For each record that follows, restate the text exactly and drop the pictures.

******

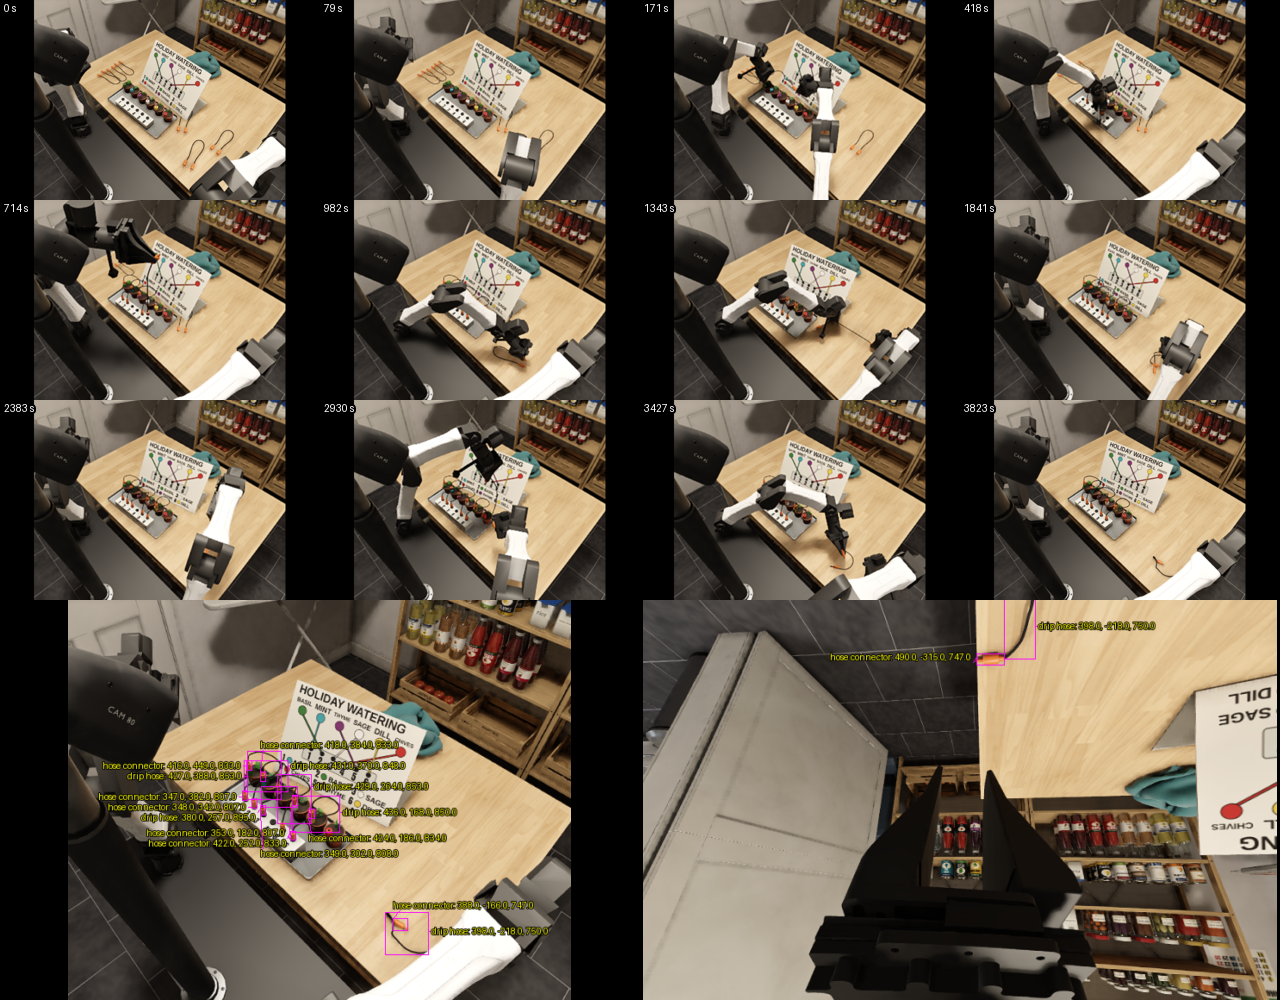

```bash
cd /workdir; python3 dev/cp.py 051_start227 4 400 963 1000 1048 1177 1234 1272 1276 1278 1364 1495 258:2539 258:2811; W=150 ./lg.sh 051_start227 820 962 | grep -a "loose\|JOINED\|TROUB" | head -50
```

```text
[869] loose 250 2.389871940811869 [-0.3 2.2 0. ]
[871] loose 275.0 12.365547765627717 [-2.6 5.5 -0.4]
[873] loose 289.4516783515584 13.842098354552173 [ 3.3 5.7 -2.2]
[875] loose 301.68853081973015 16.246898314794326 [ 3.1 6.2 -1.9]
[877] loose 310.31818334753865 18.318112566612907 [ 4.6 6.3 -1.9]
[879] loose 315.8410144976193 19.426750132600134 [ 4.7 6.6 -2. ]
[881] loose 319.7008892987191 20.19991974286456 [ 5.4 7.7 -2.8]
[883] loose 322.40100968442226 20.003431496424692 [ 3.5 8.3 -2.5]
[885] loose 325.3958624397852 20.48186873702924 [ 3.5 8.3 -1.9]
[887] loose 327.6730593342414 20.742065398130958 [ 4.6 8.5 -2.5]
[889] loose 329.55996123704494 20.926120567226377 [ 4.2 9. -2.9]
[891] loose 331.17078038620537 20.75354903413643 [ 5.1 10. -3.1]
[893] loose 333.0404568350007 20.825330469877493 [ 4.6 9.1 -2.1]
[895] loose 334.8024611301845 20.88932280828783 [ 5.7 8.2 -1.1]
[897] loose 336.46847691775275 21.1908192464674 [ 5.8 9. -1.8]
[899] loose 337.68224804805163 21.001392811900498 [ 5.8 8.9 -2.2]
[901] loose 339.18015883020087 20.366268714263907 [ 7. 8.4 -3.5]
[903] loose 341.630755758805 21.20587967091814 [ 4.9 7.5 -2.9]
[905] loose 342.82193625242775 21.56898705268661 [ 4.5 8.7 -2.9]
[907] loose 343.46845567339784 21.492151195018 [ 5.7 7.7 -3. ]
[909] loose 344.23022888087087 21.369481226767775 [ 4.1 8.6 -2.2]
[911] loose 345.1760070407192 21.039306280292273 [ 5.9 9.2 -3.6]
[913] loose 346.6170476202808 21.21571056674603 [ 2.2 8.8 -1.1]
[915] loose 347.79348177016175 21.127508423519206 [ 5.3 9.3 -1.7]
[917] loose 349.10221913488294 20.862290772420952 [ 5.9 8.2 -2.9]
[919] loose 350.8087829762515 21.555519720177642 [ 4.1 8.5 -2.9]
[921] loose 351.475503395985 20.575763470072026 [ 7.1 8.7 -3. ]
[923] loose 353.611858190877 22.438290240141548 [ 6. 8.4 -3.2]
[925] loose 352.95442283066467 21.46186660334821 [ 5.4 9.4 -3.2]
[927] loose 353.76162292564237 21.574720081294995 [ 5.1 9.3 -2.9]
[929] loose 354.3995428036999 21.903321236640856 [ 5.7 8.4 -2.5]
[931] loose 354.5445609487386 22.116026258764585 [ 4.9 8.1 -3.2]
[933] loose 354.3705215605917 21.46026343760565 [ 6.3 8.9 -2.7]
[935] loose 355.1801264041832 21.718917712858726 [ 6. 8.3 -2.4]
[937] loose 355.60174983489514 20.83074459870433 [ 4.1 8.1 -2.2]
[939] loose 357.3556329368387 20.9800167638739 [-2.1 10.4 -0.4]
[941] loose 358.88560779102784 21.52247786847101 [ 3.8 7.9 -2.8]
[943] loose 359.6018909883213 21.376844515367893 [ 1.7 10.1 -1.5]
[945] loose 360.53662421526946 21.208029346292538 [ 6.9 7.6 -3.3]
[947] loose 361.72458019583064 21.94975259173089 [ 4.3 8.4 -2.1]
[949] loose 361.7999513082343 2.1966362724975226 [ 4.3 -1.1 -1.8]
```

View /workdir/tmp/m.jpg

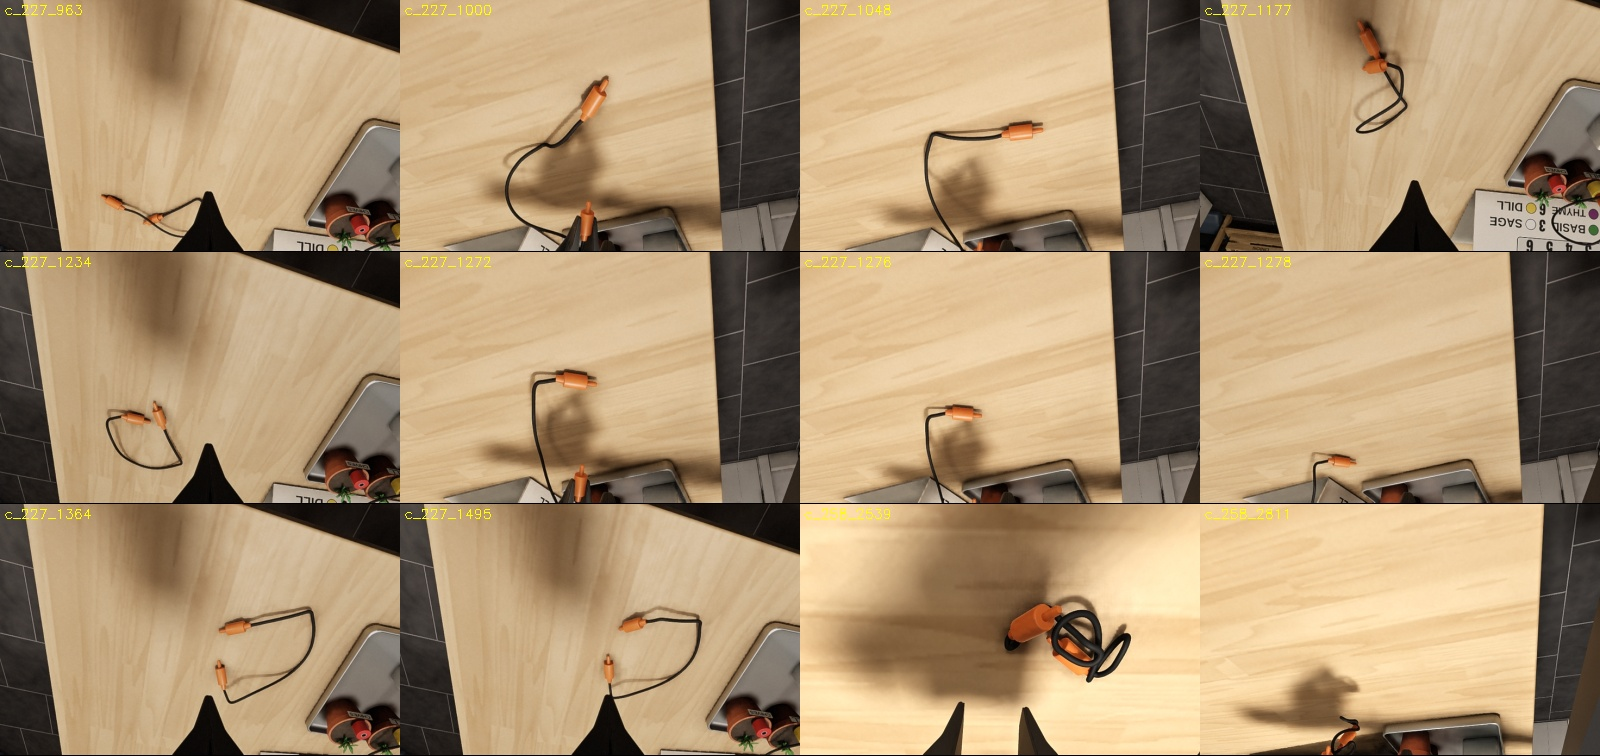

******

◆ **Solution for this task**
```bash
cd /workdir; python3 dev/cp.py 051_start227 4 400 963 1000 1048 1177 1234 1272 1276 1278 1364 1495 258:2539 258:2811; W=150 ./lg.sh 051_start227 820 962 | grep -a "loose\|JOINED\|TROUB" | head -50
```

```text
[869] loose 250 2.389871940811869 [-0.3 2.2 0. ]
[871] loose 275.0 12.365547765627717 [-2.6 5.5 -0.4]
[873] loose 289.4516783515584 13.842098354552173 [ 3.3 5.7 -2.2]
[875] loose 301.68853081973015 16.246898314794326 [ 3.1 6.2 -1.9]
[877] loose 310.31818334753865 18.318112566612907 [ 4.6 6.3 -1.9]
[879] loose 315.8410144976193 19.426750132600134 [ 4.7 6.6 -2. ]
[881] loose 319.7008892987191 20.19991974286456 [ 5.4 7.7 -2.8]
[883] loose 322.40100968442226 20.003431496424692 [ 3.5 8.3 -2.5]
[885] loose 325.3958624397852 20.48186873702924 [ 3.5 8.3 -1.9]
[887] loose 327.6730593342414 20.742065398130958 [ 4.6 8.5 -2.5]
[889] loose 329.55996123704494 20.926120567226377 [ 4.2 9. -2.9]
[891] loose 331.17078038620537 20.75354903413643 [ 5.1 10. -3.1]
[893] loose 333.0404568350007 20.825330469877493 [ 4.6 9.1 -2.1]
[895] loose 334.8024611301845 20.88932280828783 [ 5.7 8.2 -1.1]
[897] loose 336.46847691775275 21.1908192464674 [ 5.8 9. -1.8]
[899] loose 337.68224804805163 21.001392811900498 [ 5.8 8.9 -2.2]
[901] loose 339.18015883020087 20.366268714263907 [ 7. 8.4 -3.5]
[903] loose 341.630755758805 21.20587967091814 [ 4.9 7.5 -2.9]
[905] loose 342.82193625242775 21.56898705268661 [ 4.5 8.7 -2.9]
[907] loose 343.46845567339784 21.492151195018 [ 5.7 7.7 -3. ]
[909] loose 344.23022888087087 21.369481226767775 [ 4.1 8.6 -2.2]
[911] loose 345.1760070407192 21.039306280292273 [ 5.9 9.2 -3.6]
[913] loose 346.6170476202808 21.21571056674603 [ 2.2 8.8 -1.1]
[915] loose 347.79348177016175 21.127508423519206 [ 5.3 9.3 -1.7]
[917] loose 349.10221913488294 20.862290772420952 [ 5.9 8.2 -2.9]
[919] loose 350.8087829762515 21.555519720177642 [ 4.1 8.5 -2.9]
[921] loose 351.475503395985 20.575763470072026 [ 7.1 8.7 -3. ]
[923] loose 353.611858190877 22.438290240141548 [ 6. 8.4 -3.2]
[925] loose 352.95442283066467 21.46186660334821 [ 5.4 9.4 -3.2]
[927] loose 353.76162292564237 21.574720081294995 [ 5.1 9.3 -2.9]
[929] loose 354.3995428036999 21.903321236640856 [ 5.7 8.4 -2.5]
[931] loose 354.5445609487386 22.116026258764585 [ 4.9 8.1 -3.2]
[933] loose 354.3705215605917 21.46026343760565 [ 6.3 8.9 -2.7]
[935] loose 355.1801264041832 21.718917712858726 [ 6. 8.3 -2.4]
[937] loose 355.60174983489514 20.83074459870433 [ 4.1 8.1 -2.2]
[939] loose 357.3556329368387 20.9800167638739 [-2.1 10.4 -0.4]
[941] loose 358.88560779102784 21.52247786847101 [ 3.8 7.9 -2.8]
[943] loose 359.6018909883213 21.376844515367893 [ 1.7 10.1 -1.5]
[945] loose 360.53662421526946 21.208029346292538 [ 6.9 7.6 -3.3]
[947] loose 361.72458019583064 21.94975259173089 [ 4.3 8.4 -2.1]
[949] loose 361.7999513082343 2.1966362724975226 [ 4.3 -1.1 -1.8]
```

View /workdir/tmp/m.jpg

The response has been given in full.